What history shows is that societies which invested in retraining, education, and transition support - - think of the GI Bill, Germany's apprenticeship model, or Singapore's SkillsFuture program that managed these transitions significantly better than those that left workers to navigate them alone.
The Specific Thing AI Cannot Do
There’s a deeper point underneath all the economic data. Every technology wave has automated what was, at that moment, the most legible and codifiable part of human work. The loom automated repetitive weaving patterns. The spreadsheet automated arithmetic operations. AI, in its current form, is automating pattern matching across language and images extraordinarily well.
What it cannot yet do and what the research literature on large language models consistently flags is genuine causal reasoning from first principles, robust physical-world interaction, deep contextual judgment in novel situations without precedent in training data, and the social and emotional labor that constitutes a surprisingly large fraction of most jobs. MIT economist David Autor's decades of research, most accessibly summarized in "Work of the Past, Work of the Future" (AEA Papers and Proceedings, 2019) — has consistently found that what's most resistant to automation is not raw intelligence but situational adaptability: the ability to handle the unexpected, the interpersonal, the physically embodied.
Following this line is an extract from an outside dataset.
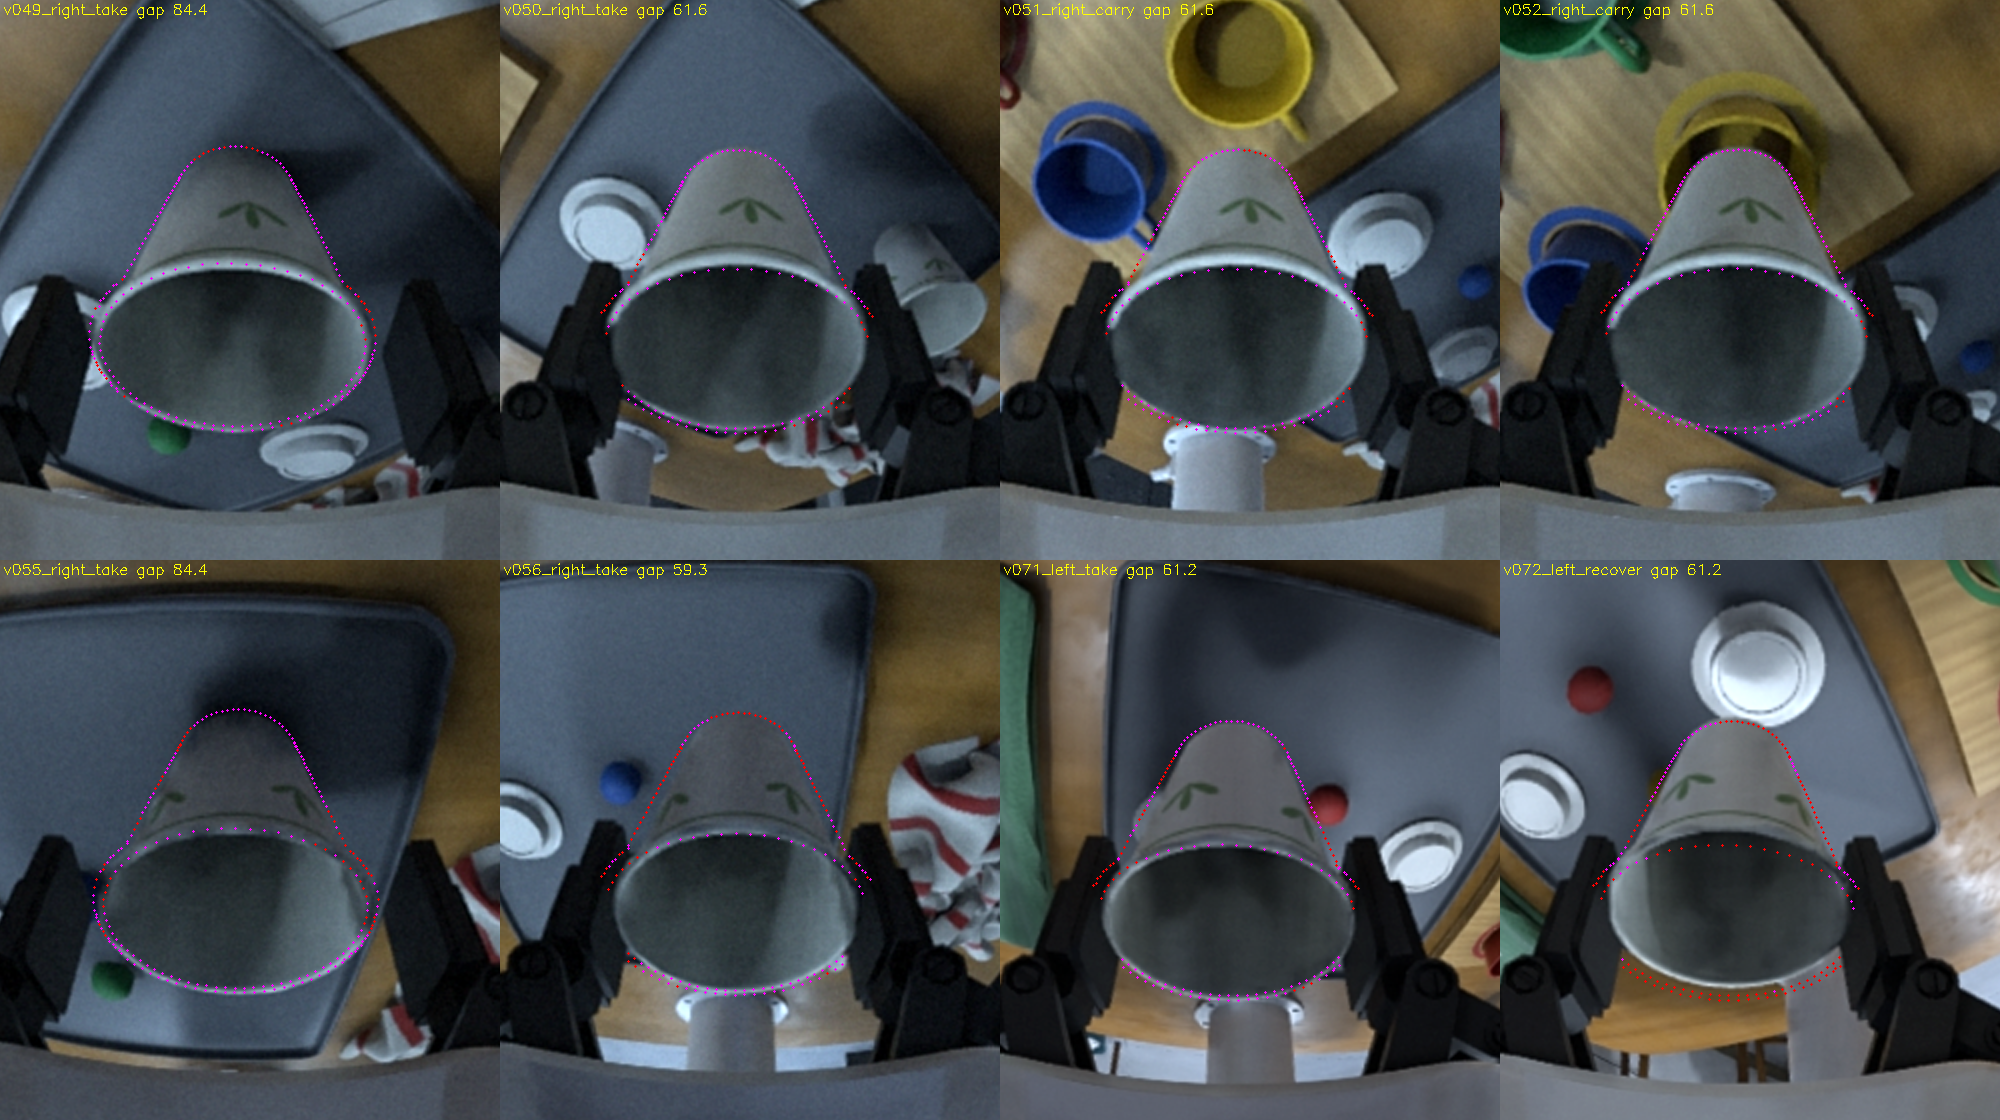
Human beings, it turns out, are extraordinarily good at exactly those things. Not because we're smarter than AI at pattern matching (we aren't), but because we are constitutively different embedded in physical reality, in social networks, in time, in bodies and in ways that make our intelligence complementary to AI rather than simply redundant.
A Final Note on the Human Habit of Catastrophizing
History isn't a guarantee. But two hundred years of being wrong about this in the same direction is at least worth acknowledging. There’s one more thing worth sitting with: we systematically overestimate how fast technological change eliminates jobs, and systematically underestimate our capacity to adapt.
A 2013 Oxford study by Carl Benedikt Frey and Michael Osborne ("The Future of Employment: How Susceptible Are Jobs to Computerisation?") predicted that 47% of US jobs were at high risk of automation within two decades. That study was hugely influential — and hugely wrong in its timeline. A 2017 paper by Melanie Arntz, Terry Gregory, and Ulrich Zierahn ("Revisiting the Risk of Automation," Economics Letters) revised that figure down to around 9% by applying task-level analysis rather than occupation-level analysis. The difference came from recognizing that most occupations contain a wide mix of tasks, only some of which are automatable, and that humans within those occupations reorganize around the remaining tasks rather than simply disappearing.
The era of AI is an era of genuine change. The disruption is not illusory, the anxiety is not irrational, and the transition is not painless. But the idea that this represents an endpoint that this is where the story of human work finally breaks is contradicted by every comparable moment in economic history.
What we’re living through is a readjustment. Uncomfortable, fast-moving, unevenly distributed. And, if the last two hundred years of evidence mean anything at all, ultimately navigable.
The jobs of 2040 will look as alien to us as 'social media manager' looked to someone in 1995. They'll still exist. People will still complain about them.



Nice tight piece putting several difficult, relevant topics into focus.